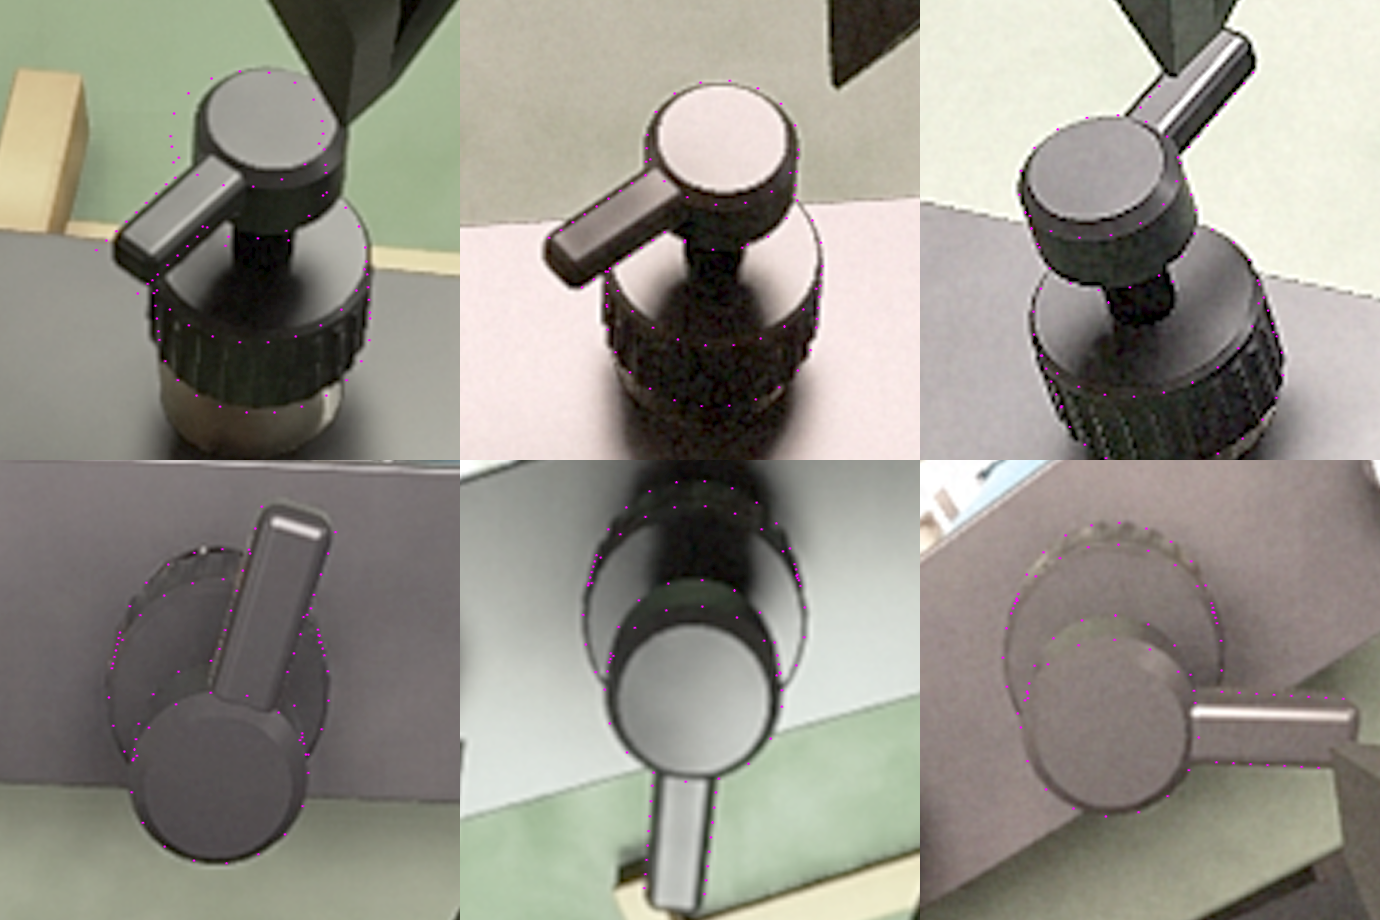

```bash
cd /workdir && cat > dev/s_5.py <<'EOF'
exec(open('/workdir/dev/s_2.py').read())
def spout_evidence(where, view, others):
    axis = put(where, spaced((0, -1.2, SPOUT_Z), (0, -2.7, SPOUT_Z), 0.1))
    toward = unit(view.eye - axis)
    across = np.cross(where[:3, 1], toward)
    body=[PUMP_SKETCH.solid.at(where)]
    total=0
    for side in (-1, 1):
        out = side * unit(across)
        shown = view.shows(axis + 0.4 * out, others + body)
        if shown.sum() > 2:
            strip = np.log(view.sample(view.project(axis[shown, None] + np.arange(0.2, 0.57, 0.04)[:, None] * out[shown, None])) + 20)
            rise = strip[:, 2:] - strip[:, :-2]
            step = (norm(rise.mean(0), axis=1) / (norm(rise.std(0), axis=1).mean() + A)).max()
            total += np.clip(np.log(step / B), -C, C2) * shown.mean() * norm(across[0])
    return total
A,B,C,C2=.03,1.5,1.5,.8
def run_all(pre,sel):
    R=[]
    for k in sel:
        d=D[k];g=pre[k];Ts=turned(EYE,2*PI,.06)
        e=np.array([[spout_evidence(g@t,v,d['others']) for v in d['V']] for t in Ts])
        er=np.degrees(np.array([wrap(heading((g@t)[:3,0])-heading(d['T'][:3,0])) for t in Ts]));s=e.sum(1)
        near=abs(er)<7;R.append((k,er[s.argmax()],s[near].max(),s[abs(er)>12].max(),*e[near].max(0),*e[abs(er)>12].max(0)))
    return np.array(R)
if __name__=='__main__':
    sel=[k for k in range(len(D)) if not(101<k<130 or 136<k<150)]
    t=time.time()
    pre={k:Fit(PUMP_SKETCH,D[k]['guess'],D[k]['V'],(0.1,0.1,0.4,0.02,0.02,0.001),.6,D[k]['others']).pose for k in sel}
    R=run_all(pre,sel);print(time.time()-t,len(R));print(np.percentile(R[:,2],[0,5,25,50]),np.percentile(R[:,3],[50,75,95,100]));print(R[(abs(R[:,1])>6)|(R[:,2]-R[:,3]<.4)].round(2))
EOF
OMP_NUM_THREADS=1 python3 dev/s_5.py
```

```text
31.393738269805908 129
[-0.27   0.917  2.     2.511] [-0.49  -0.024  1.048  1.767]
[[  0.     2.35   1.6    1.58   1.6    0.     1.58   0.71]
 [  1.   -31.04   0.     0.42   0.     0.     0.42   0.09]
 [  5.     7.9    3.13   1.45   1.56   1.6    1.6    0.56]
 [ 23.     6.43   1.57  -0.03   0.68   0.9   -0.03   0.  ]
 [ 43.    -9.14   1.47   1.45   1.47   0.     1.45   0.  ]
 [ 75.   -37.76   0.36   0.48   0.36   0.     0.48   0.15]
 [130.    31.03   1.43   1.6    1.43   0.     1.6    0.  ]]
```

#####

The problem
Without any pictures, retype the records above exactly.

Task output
```bash
cd /workdir && cat > dev/s_5.py <<'EOF'
exec(open('/workdir/dev/s_2.py').read())
def spout_evidence(where, view, others):
    axis = put(where, spaced((0, -1.2, SPOUT_Z), (0, -2.7, SPOUT_Z), 0.1))
    toward = unit(view.eye - axis)
    across = np.cross(where[:3, 1], toward)
    body=[PUMP_SKETCH.solid.at(where)]
    total=0
    for side in (-1, 1):
        out = side * unit(across)
        shown = view.shows(axis + 0.4 * out, others + body)
        if shown.sum() > 2:
            strip = np.log(view.sample(view.project(axis[shown, None] + np.arange(0.2, 0.57, 0.04)[:, None] * out[shown, None])) + 20)
            rise = strip[:, 2:] - strip[:, :-2]
            step = (norm(rise.mean(0), axis=1) / (norm(rise.std(0), axis=1).mean() + A)).max()
            total += np.clip(np.log(step / B), -C, C2) * shown.mean() * norm(across[0])
    return total
A,B,C,C2=.03,1.5,1.5,.8
def run_all(pre,sel):
    R=[]
    for k in sel:
        d=D[k];g=pre[k];Ts=turned(EYE,2*PI,.06)
        e=np.array([[spout_evidence(g@t,v,d['others']) for v in d['V']] for t in Ts])
        er=np.degrees(np.array([wrap(heading((g@t)[:3,0])-heading(d['T'][:3,0])) for t in Ts]));s=e.sum(1)
        near=abs(er)<7;R.append((k,er[s.argmax()],s[near].max(),s[abs(er)>12].max(),*e[near].max(0),*e[abs(er)>12].max(0)))
    return np.array(R)
if __name__=='__main__':
    sel=[k for k in range(len(D)) if not(101<k<130 or 136<k<150)]
    t=time.time()
    pre={k:Fit(PUMP_SKETCH,D[k]['guess'],D[k]['V'],(0.1,0.1,0.4,0.02,0.02,0.001),.6,D[k]['others']).pose for k in sel}
    R=run_all(pre,sel);print(time.time()-t,len(R));print(np.percentile(R[:,2],[0,5,25,50]),np.percentile(R[:,3],[50,75,95,100]));print(R[(abs(R[:,1])>6)|(R[:,2]-R[:,3]<.4)].round(2))
EOF
OMP_NUM_THREADS=1 python3 dev/s_5.py
```

```text
31.393738269805908 129
[-0.27   0.917  2.     2.511] [-0.49  -0.024  1.048  1.767]
[[  0.     2.35   1.6    1.58   1.6    0.     1.58   0.71]
 [  1.   -31.04   0.     0.42   0.     0.     0.42   0.09]
 [  5.     7.9    3.13   1.45   1.56   1.6    1.6    0.56]
 [ 23.     6.43   1.57  -0.03   0.68   0.9   -0.03   0.  ]
 [ 43.    -9.14   1.47   1.45   1.47   0.     1.45   0.  ]
 [ 75.   -37.76   0.36   0.48   0.36   0.     0.48   0.15]
 [130.    31.03   1.43   1.6    1.43   0.     1.6    0.  ]]
```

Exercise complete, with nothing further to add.